En Algérie, ce n’est pas faute d’exister, l’opposition a toujours fait partie du décor, mais sans réel impact sur les affaires du pays. S’il y avait une opposition soucieuse de l’intérêt public et des enjeux auxquels est confronté notre pays, l’Algérie ne serait pas sur la liste des Etats les plus mal gouvernés, autrement dit les plus corrompus du monde. S’il y avait une opposition préoccupée par les défis qui attendent le peuple algérien dans le futur, une fois que le baril de pétrole aura cessé d’être notre bouée de sauvetage, sans doute qu’il n’y aurait pas eu de violation de la Constitution ni de troisième mandat. Et encore moins le risque d’une République à caractère héréditaire comme toutes celles que nous évoquons avec dédain parce qu’elles nous donnent de l’urticaire. Et c’est cela, le grand changement qui se fait sentir dans notre pays.

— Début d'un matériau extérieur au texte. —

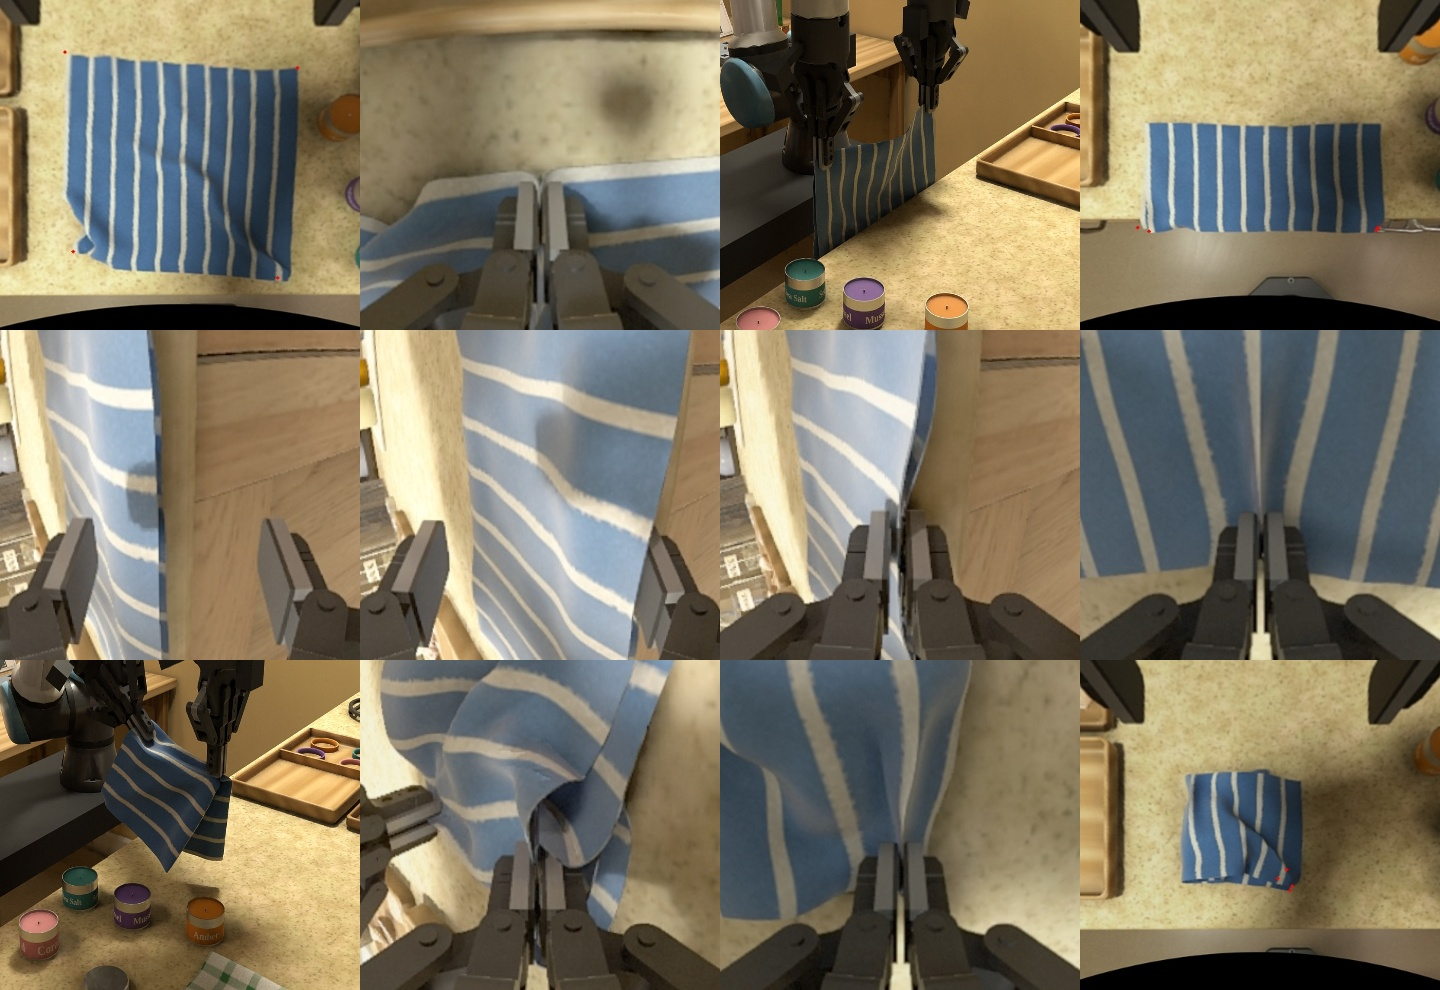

La détérioration du contexte social et politique requiert la formation d’une opposition capable de faire aboutir la revendication du peuple pour un passage à l’Etat de droit. Nous ne sommes pas immatures pour rester enfermés dans un état d’urgence. Depuis l’indépendance, le peuple algérien a cumulé des expériences, souvent douloureuses hélas, qui lui permettent aujourd’hui de faire la part des choses et de reprendre ses droits. Il doit se libérer de toute oppression et accéder, chez lui, à une qualité de vie qu’il n’aurait pas à chercher ailleurs. Il en a les moyens humains et matériels. C’est un devoir envers les générations futures que de leur laisser une patrie où il fait bon vivre et prospérer. A charge pour les partisans du changement démocratique (toutes initiatives confondues) de se montrer à la hauteur de ces attentes. Leur atout majeur, c’est la formidable énergie de la jeunesse algérienne, plus que jamais résolue à se faire entendre. De toutes les façons.